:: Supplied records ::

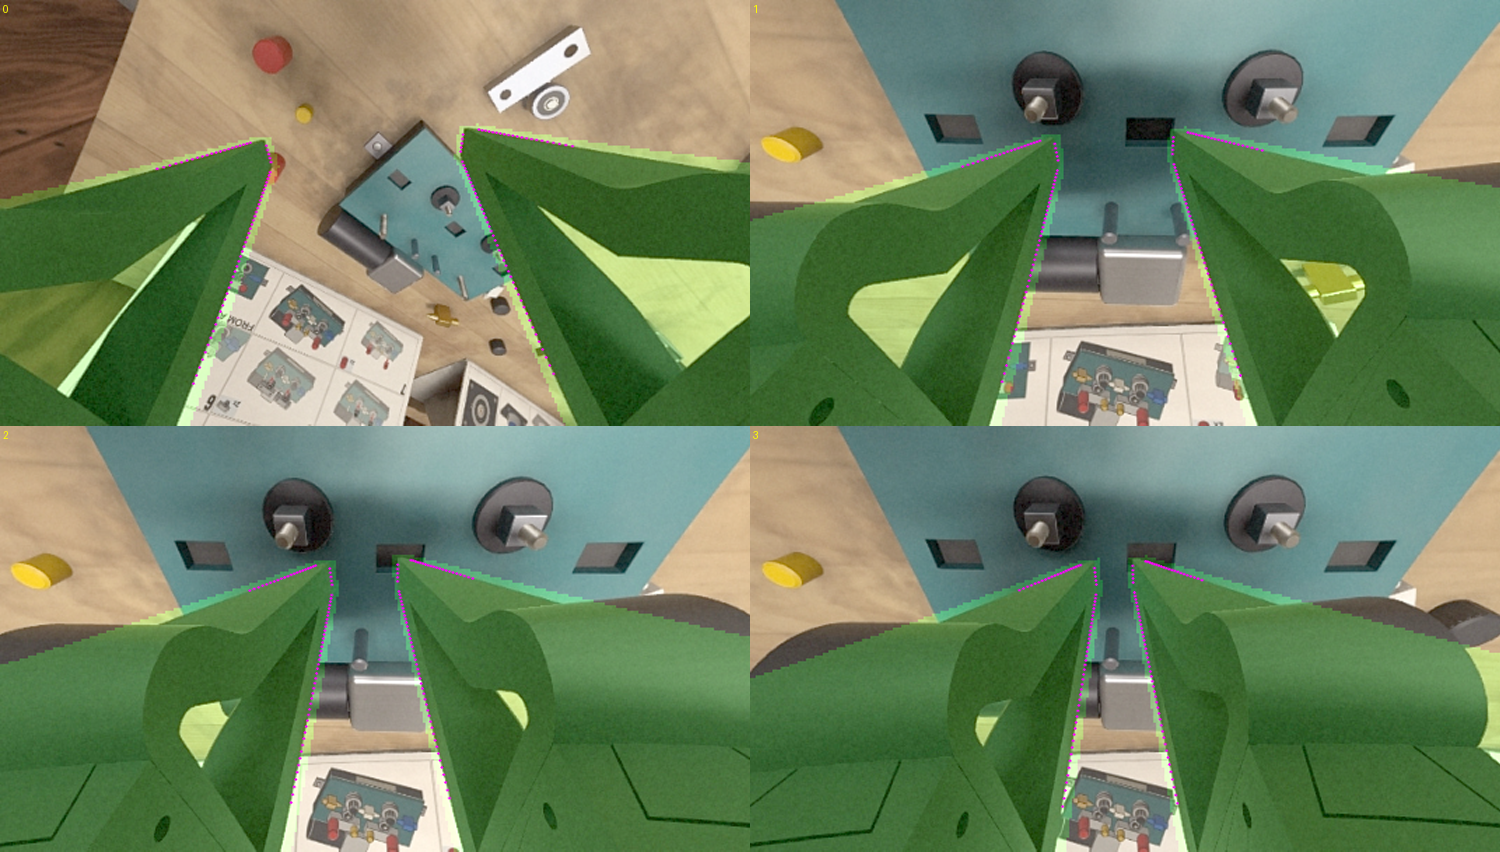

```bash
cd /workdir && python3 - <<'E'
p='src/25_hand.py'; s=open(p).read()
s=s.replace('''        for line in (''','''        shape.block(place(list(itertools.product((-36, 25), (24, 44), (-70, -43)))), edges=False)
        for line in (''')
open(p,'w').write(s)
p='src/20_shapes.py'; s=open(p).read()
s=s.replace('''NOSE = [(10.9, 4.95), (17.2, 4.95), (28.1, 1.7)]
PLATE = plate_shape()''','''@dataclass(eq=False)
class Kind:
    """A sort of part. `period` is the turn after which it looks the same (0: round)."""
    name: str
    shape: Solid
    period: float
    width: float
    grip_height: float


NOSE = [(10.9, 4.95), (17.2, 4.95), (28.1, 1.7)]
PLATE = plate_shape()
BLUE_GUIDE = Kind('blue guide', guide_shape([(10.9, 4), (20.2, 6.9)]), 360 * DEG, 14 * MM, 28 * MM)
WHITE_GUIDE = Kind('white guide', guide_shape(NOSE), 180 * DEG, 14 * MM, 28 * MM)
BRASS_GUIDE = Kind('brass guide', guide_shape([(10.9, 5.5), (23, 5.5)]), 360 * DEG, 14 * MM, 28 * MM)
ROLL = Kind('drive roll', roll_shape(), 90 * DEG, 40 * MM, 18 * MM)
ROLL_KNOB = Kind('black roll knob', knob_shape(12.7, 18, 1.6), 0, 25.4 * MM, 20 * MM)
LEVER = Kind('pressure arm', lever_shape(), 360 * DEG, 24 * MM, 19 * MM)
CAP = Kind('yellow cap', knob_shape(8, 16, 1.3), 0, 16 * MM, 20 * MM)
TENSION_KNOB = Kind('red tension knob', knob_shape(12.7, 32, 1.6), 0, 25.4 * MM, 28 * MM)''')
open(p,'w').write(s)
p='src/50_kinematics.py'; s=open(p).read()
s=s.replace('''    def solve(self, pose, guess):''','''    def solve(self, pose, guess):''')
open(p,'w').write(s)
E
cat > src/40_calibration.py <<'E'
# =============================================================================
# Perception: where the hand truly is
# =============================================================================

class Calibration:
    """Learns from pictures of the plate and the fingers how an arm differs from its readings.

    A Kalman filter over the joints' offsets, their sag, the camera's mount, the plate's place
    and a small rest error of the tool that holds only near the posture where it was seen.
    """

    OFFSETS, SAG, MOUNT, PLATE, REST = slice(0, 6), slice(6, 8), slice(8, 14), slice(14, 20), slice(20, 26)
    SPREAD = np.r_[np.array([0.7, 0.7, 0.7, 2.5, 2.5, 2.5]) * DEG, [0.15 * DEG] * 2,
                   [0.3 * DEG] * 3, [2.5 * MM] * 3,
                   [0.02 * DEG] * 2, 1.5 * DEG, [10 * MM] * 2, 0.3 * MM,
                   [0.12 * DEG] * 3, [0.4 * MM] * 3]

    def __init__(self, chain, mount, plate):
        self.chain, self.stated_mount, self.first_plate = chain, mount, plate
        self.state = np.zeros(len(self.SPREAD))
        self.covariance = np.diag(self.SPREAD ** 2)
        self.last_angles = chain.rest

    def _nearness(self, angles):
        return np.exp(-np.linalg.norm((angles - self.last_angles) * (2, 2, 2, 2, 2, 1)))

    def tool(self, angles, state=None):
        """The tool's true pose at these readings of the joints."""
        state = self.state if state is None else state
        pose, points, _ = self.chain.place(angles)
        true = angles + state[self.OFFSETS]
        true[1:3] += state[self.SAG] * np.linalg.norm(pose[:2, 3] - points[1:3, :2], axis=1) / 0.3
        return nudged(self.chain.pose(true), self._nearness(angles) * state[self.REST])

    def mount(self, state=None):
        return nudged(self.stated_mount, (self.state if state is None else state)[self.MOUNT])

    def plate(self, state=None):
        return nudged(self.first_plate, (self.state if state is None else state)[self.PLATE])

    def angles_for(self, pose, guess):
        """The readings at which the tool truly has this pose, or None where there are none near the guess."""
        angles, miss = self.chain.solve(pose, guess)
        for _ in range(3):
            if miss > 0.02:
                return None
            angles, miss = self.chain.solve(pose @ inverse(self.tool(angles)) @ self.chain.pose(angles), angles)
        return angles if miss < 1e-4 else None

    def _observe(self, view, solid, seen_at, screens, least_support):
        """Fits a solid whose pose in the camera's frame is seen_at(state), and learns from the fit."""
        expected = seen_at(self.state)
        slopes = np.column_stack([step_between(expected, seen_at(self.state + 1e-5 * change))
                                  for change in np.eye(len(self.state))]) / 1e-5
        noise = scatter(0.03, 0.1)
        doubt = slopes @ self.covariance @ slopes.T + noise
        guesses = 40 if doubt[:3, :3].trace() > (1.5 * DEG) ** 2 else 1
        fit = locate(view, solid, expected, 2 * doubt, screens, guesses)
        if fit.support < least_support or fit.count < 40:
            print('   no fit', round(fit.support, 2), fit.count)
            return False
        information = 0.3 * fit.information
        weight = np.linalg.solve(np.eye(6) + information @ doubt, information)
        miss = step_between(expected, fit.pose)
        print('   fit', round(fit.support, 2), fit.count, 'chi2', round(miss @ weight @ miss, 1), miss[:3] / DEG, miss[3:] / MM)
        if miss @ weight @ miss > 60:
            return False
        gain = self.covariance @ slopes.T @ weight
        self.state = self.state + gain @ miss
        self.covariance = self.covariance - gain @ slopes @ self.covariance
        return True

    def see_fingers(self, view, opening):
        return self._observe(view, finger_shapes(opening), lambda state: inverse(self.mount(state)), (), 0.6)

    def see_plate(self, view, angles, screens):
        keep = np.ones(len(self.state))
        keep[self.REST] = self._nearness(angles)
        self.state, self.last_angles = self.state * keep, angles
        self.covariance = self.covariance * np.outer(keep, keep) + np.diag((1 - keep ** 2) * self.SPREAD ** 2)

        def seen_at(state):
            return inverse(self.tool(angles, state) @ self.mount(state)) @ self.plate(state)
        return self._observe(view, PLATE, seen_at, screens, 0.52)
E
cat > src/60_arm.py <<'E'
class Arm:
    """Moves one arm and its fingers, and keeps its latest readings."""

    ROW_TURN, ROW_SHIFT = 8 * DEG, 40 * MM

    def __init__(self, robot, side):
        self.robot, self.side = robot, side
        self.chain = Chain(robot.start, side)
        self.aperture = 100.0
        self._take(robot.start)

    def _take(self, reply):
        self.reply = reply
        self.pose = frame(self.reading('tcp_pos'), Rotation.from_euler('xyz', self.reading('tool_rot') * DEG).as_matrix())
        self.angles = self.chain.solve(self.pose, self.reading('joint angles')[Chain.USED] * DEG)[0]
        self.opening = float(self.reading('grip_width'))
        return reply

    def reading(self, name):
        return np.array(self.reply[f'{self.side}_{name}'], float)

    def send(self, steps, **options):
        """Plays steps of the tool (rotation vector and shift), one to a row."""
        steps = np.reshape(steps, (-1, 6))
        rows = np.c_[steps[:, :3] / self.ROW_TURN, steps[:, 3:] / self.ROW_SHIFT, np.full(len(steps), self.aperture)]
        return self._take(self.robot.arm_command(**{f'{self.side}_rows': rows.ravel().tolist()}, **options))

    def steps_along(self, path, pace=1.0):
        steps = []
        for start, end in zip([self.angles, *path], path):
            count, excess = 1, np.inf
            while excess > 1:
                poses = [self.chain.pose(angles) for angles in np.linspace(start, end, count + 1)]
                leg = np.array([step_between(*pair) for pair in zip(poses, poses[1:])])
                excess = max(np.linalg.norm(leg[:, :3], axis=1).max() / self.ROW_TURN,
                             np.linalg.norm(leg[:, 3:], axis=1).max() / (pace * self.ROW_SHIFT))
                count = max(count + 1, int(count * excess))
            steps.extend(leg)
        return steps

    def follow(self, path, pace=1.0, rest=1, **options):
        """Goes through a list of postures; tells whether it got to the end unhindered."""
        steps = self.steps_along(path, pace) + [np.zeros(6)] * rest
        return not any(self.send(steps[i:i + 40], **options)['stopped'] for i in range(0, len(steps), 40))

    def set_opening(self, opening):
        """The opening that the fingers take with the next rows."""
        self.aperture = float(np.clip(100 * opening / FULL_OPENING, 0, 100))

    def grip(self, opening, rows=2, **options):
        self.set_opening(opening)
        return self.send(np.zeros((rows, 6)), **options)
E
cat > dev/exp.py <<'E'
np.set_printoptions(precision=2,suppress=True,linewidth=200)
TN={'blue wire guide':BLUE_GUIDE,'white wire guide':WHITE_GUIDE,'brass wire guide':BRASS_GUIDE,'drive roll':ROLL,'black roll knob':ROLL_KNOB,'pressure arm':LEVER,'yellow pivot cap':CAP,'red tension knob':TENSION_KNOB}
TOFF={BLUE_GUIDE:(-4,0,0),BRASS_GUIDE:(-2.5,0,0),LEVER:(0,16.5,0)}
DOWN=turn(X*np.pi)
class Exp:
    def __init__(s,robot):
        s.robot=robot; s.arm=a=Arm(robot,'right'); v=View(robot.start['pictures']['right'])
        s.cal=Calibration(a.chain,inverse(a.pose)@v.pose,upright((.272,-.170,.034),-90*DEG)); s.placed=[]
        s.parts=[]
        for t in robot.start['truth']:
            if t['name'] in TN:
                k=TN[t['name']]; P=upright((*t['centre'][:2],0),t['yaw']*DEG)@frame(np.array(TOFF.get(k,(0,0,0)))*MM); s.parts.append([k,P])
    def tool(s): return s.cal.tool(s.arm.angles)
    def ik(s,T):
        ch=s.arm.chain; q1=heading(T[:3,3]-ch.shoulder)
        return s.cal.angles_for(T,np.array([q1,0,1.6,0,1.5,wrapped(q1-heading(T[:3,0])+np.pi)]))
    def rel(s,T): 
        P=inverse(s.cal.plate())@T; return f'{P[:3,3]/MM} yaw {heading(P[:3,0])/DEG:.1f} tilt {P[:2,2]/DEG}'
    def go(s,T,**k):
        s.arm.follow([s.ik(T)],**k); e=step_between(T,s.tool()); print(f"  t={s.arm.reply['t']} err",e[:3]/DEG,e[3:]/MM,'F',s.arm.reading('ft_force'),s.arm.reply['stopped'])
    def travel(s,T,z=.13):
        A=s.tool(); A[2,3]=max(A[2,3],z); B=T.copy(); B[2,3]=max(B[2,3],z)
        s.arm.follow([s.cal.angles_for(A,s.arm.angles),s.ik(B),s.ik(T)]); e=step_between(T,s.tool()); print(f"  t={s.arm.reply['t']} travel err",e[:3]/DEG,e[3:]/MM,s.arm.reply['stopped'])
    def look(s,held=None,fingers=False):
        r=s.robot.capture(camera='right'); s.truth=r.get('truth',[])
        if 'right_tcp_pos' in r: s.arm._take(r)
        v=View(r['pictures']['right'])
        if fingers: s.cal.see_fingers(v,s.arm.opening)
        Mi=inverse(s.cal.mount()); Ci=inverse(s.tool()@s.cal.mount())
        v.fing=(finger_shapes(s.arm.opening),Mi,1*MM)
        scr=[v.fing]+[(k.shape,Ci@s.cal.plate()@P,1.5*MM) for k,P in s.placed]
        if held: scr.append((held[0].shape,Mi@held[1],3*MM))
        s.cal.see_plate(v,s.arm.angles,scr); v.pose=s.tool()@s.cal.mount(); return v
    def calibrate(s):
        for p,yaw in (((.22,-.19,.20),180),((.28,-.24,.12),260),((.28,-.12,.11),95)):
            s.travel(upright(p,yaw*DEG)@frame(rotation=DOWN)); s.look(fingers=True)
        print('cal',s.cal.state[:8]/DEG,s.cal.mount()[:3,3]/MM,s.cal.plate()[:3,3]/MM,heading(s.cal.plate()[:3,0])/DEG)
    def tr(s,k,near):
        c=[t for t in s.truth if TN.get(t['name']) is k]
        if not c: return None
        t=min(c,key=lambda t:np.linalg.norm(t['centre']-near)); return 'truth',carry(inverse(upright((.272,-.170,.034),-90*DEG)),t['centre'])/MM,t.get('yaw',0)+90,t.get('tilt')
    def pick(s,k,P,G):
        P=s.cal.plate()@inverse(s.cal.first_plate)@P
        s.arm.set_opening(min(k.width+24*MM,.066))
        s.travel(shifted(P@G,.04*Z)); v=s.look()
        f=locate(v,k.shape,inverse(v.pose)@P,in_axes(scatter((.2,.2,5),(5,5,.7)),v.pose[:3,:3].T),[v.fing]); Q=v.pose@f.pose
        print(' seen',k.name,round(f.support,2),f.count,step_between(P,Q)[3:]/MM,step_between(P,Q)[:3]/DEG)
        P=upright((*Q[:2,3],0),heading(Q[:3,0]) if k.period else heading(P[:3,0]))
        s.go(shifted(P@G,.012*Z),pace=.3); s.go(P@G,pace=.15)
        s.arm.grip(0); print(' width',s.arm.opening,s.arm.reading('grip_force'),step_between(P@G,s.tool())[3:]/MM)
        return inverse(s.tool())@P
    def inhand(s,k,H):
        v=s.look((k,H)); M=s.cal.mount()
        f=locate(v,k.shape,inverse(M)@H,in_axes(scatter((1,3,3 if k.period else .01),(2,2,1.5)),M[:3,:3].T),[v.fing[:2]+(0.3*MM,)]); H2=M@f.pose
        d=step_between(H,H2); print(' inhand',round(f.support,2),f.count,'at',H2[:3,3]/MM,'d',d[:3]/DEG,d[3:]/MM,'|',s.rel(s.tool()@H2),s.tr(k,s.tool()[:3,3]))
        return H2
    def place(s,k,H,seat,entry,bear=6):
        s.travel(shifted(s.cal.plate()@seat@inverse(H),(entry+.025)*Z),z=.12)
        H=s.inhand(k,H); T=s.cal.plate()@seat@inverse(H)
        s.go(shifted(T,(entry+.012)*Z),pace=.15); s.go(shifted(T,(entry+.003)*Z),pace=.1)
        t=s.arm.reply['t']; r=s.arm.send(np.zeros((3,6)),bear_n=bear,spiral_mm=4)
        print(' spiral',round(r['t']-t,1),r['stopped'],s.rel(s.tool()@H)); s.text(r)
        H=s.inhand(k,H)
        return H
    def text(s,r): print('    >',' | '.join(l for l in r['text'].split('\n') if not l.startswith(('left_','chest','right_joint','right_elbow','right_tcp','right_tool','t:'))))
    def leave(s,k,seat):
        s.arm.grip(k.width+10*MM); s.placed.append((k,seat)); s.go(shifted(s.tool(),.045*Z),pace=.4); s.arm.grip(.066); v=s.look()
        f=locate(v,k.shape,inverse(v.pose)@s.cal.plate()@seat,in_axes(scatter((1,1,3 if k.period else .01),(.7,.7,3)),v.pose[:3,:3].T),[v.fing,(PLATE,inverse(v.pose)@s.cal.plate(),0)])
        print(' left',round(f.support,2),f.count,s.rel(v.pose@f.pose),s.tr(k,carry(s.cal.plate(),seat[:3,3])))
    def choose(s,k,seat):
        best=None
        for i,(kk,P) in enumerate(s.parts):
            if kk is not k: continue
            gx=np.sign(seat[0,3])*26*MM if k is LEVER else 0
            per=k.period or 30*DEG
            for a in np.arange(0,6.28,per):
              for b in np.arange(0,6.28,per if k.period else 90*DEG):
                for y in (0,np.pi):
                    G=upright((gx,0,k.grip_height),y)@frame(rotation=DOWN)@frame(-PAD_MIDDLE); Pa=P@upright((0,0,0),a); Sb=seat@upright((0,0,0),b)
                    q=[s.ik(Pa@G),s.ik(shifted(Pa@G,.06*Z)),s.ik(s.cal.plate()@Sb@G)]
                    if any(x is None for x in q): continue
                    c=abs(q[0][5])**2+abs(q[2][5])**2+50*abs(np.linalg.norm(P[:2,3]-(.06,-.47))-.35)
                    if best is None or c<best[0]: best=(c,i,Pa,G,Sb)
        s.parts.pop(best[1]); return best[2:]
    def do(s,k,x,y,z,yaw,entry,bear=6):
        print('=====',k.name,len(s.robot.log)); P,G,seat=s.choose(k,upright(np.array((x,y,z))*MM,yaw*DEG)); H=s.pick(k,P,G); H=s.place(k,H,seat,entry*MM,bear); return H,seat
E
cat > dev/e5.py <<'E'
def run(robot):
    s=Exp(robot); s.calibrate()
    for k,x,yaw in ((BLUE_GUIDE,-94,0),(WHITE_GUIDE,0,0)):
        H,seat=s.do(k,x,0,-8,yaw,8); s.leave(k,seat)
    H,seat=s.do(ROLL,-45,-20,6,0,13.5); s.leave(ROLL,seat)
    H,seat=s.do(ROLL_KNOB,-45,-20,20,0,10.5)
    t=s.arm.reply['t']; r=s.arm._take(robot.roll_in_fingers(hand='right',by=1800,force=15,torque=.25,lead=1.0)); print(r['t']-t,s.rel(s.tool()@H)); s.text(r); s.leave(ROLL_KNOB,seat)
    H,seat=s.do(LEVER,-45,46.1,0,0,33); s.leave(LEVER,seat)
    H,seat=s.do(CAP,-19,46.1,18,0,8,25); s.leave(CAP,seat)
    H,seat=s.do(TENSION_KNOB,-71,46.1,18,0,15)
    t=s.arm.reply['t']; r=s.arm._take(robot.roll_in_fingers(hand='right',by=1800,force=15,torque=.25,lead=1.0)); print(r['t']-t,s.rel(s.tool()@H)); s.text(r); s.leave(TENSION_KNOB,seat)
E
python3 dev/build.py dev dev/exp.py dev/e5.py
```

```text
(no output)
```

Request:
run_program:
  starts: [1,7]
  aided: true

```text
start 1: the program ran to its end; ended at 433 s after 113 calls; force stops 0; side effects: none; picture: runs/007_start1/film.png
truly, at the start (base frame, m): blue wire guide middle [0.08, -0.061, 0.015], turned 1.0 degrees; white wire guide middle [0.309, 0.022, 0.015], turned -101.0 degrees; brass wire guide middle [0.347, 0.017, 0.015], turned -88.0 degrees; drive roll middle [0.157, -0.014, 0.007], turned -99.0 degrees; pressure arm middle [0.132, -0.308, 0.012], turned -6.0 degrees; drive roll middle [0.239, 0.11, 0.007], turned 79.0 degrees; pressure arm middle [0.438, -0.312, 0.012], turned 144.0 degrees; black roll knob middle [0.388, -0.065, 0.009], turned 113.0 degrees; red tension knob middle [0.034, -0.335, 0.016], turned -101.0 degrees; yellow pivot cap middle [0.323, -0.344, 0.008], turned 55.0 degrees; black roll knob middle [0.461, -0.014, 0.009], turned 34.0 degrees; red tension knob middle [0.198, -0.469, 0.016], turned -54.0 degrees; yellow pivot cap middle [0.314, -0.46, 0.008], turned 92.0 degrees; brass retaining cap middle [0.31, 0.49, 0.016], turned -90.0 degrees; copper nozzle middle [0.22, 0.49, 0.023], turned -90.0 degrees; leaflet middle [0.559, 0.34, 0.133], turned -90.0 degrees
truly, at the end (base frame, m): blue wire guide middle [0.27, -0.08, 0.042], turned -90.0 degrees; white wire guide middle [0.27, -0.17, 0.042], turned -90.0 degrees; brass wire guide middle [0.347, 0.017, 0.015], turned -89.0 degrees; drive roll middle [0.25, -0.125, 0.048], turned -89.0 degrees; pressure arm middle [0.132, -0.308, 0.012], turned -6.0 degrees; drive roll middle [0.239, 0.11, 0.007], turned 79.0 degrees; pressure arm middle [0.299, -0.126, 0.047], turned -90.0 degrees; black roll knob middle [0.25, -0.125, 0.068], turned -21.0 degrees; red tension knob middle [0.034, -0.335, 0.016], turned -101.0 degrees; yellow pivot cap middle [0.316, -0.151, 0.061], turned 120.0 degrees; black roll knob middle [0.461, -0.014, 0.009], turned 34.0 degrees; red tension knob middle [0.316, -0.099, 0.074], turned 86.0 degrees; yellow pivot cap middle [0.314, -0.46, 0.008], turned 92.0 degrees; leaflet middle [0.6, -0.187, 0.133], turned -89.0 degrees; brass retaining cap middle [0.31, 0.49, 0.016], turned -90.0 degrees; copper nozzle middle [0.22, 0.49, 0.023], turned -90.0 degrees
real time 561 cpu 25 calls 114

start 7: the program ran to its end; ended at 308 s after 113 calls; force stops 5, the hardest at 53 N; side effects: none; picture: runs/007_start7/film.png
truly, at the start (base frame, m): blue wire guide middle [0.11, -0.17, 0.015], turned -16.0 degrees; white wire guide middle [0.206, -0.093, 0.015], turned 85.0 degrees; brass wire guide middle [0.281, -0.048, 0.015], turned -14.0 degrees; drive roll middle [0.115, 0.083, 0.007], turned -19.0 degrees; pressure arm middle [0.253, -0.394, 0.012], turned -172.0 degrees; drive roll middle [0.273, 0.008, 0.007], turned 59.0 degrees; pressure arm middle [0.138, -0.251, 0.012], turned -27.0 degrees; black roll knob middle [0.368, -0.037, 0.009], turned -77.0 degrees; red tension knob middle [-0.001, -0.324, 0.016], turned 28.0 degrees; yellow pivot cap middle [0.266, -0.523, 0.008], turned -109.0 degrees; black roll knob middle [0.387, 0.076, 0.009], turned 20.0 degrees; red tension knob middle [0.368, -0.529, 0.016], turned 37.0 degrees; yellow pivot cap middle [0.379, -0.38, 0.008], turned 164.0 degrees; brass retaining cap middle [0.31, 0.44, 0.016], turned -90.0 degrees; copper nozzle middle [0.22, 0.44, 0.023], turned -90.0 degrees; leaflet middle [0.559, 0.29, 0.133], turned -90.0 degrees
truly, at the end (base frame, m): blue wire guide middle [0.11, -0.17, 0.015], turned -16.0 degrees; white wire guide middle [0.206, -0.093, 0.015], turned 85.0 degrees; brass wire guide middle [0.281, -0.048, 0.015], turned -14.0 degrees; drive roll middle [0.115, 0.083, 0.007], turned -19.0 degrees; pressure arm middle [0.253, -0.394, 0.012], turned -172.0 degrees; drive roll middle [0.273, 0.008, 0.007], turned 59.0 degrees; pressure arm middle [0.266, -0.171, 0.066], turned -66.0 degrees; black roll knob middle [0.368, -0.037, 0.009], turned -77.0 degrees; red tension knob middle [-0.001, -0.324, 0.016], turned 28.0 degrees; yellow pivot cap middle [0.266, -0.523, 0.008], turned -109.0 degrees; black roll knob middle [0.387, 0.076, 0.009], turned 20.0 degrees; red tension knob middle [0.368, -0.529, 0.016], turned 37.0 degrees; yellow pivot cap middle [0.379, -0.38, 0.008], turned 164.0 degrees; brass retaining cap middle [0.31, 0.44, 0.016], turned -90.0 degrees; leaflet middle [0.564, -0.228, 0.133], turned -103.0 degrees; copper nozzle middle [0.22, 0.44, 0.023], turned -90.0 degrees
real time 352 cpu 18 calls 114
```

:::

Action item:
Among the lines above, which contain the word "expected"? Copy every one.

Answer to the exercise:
        expected = seen_at(self.state)
        slopes = np.column_stack([step_between(expected, seen_at(self.state + 1e-5 * change))
        fit = locate(view, solid, expected, 2 * doubt, screens, guesses)
        miss = step_between(expected, fit.pose)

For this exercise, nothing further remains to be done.